What Does an Executive Assistant Do?
Learn About the Salary, Required Skills, & More
Executive assistants are similar to administrative assistants or secretaries in that they all support someone else's work—usually an executive—by handling or supervising office duties. The difference is that an executive assistant is specifically a senior office staff member assigned to a top executive. This involves supervising and training other office staff, as well as tackling tasks that could have a dramatic effect on the success of a company.
Executive Assistant Duties & Responsibilities
This job generally requires the ability to do the following work:
- Calendar management
- Client relations
- Design and maintain a filing system
- Organize meetings
- Keep records
- Arrange travel plans
- Event planning
- Prepare reports
- Processing expense reports
- Take meeting minutes
Executive assistant duties include the same duties performed by administrative assistants: making and accepting phone calls; sending memos, emails, and letters on behalf of the executive; receiving visitors; handling scheduling; and more. They also act as gatekeepers, making decisions about who gets access to the executive and what information the executive receives.
They often conduct research and prepare reports that influence company policy. These responsibilities mean that executive assistants must thoroughly understand their employer’s work. As a result, these workers also can act as a liaison between the executive and the rest of the clerical staff.
Executive Assistant Salary
Executive assistants earned a median annual salary of $59,340 in 2018, which puts them just on the outside of the top 10% of earners among all secretaries and administrative assistants:
- Median Annual Salary: $38,880 ($18.69/hour)
- Top 10% Annual Salary: $64,230 ($30.88/hour)
- Bottom 10% Annual Salary: $24,690 ($11.87/hour)
Education, Training, & Certification
There are few educational requirements to getting started as a secretary, but achieving a position as an executive assistant usually comes only after several years of experience.
- Education: A high school diploma is enough for most entry-level jobs, but those with associate’s or bachelor’s degrees in business-related fields will be more marketable.

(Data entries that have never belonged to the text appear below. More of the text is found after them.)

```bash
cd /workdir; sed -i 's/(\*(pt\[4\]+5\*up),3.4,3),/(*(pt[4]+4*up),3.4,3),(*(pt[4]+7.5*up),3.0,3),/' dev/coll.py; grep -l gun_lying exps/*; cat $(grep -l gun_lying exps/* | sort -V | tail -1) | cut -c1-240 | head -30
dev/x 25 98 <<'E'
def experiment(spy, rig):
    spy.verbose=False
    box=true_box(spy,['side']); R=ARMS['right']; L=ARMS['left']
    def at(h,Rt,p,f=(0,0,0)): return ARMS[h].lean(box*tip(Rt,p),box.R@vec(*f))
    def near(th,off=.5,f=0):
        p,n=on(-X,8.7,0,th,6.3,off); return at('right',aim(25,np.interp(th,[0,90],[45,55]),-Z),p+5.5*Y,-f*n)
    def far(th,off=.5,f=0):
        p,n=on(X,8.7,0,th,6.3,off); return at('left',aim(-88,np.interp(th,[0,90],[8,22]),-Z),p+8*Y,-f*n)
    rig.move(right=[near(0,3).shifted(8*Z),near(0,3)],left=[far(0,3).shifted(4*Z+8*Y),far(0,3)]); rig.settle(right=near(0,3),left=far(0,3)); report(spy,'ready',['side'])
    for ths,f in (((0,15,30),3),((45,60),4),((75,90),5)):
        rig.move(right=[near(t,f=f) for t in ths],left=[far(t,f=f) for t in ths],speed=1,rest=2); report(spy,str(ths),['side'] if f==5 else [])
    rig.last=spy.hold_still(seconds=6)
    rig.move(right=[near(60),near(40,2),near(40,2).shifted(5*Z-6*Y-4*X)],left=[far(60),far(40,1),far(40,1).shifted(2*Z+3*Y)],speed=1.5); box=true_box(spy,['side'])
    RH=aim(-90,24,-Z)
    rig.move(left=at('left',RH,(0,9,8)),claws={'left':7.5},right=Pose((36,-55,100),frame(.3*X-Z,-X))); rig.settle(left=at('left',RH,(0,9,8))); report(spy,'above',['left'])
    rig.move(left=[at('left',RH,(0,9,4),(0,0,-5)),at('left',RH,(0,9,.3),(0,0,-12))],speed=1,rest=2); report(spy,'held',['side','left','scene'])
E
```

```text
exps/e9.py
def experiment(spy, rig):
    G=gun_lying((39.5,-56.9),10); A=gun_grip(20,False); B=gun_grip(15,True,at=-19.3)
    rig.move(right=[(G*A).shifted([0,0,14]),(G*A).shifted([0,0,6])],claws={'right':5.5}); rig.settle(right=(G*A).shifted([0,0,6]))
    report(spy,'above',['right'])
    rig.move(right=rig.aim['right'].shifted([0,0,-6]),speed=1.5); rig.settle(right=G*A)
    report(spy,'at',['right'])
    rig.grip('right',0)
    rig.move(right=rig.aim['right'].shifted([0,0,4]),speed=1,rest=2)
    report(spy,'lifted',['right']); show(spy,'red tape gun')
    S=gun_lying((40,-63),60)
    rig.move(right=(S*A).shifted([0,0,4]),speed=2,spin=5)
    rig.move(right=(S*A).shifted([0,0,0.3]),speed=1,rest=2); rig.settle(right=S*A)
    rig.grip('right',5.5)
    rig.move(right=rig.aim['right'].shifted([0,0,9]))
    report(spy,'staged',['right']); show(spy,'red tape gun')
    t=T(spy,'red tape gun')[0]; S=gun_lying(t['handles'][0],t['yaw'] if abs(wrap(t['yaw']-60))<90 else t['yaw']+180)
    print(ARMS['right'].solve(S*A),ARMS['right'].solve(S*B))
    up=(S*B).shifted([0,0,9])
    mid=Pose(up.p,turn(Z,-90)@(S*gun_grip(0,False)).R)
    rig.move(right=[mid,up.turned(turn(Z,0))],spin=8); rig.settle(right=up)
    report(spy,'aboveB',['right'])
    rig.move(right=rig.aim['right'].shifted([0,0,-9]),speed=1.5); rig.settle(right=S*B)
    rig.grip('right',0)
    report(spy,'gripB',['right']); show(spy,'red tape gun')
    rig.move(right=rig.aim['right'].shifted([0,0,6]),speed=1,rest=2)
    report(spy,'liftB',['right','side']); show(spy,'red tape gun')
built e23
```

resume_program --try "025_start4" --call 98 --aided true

- Certification: No one needs to be certified to be an executive assistant, but there are certifications available through online courses for most software programs that require proficiency. Such certifications can make a job candidate more appealing.
- Training: Experience and trust is gained by doing the job, are executive assistants generally have proven themselves over an extended period of time.
Executive Assistant Skills & Competencies
Typing, filing, and other clerical skills are important, but the best executive assistants often have strong personalities that are exhibited through several beneficial soft skills:
- Communication skills: Executive assistants often serve as a gatekeeper, deciding which messages and which visitors or callers need to go directly to their employer and which need to redirected or handled in some other way. This involves the ability to quickly glean information from those demanding time from their boss.
- Time management: Anyone managing another person’s time, as executive assistants often do for their bosses, also need to be good at managing their own time.
- Trustworthiness: Executive assistants often have access to sensitive information, and the executives they work for need to trust them fully in order for them to be as efficient as possible at their jobs.
- Multitasking: Executive assistants are regularly handling more than one task at a time while keeping tabs on their bosses’ schedules and keeping them on track.
Job opportunities for executive secretaries and administrative assistants are expected to decline by about 17% for the decade ending in 2026, according to the U.S. Bureau of Labor Statistics. This is far worse than the 7% growth projected for all occupations and significantly worse than the 5% decline projected for all secretaries and assistants.
The decline is attributed to the increase in the number of managers in an organization who share one assistant. This is more possible because mobile and other electronic communications have made it so executives are more likely to handle their own correspondence and scheduling.
Executive assistants typically are working in an office setting and interacting with visitors, callers, and other executives in addition to their own bosses. Work can be fast-paced and demanding, and the gatekeeper role sometimes requires executive assistants to say no to people who don’t want to take no for an answer.
Hours often follow typical those of a typical business work week. However, executives who work late sometimes expect their executive assistants also to be available after hours.